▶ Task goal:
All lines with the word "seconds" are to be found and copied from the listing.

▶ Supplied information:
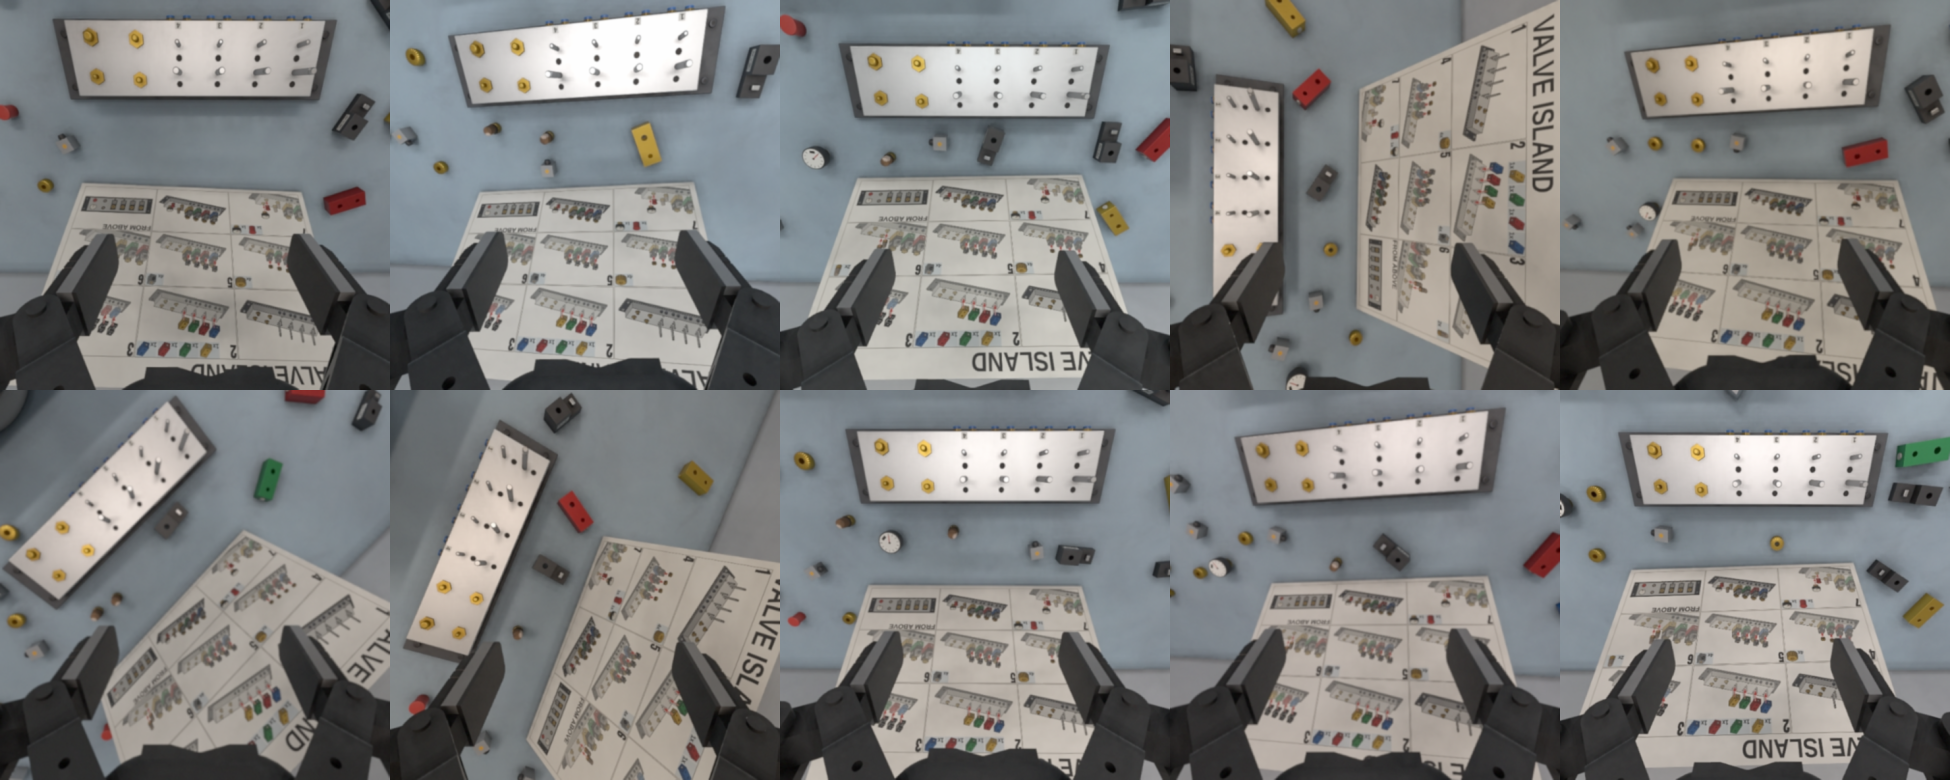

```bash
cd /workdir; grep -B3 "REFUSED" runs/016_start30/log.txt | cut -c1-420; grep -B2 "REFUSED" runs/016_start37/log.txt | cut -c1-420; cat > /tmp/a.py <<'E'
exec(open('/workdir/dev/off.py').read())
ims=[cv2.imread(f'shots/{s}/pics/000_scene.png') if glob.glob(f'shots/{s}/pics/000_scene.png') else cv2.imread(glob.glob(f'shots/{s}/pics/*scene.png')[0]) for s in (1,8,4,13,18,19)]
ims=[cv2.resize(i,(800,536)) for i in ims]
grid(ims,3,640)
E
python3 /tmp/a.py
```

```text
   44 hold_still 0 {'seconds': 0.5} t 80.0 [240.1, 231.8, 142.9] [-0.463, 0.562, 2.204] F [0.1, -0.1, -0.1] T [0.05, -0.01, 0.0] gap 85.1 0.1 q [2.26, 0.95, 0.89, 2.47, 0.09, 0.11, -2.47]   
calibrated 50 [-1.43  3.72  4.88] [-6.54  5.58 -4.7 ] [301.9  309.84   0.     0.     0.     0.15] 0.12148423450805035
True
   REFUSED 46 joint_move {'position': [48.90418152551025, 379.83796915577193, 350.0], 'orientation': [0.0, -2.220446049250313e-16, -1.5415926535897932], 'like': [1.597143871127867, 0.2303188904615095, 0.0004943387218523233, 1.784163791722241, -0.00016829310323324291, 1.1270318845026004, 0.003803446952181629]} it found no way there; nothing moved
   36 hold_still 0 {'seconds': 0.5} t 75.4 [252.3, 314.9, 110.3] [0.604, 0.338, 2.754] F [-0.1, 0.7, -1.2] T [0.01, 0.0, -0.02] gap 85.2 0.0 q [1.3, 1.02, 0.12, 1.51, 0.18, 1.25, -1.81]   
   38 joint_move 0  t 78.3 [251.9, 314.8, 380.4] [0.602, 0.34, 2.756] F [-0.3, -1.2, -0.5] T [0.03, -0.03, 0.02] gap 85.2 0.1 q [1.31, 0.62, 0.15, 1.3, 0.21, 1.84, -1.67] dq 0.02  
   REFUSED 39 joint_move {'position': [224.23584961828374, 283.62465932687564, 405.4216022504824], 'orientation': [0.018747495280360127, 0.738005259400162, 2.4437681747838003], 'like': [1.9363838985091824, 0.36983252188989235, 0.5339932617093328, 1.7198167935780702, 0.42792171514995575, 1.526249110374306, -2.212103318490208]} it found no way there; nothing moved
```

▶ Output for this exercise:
   44 hold_still 0 {'seconds': 0.5} t 80.0 [240.1, 231.8, 142.9] [-0.463, 0.562, 2.204] F [0.1, -0.1, -0.1] T [0.05, -0.01, 0.0] gap 85.1 0.1 q [2.26, 0.95, 0.89, 2.47, 0.09, 0.11, -2.47]   
   36 hold_still 0 {'seconds': 0.5} t 75.4 [252.3, 314.9, 110.3] [0.604, 0.338, 2.754] F [-0.1, 0.7, -1.2] T [0.01, 0.0, -0.02] gap 85.2 0.0 q [1.3, 1.02, 0.12, 1.51, 0.18, 1.25, -1.81]   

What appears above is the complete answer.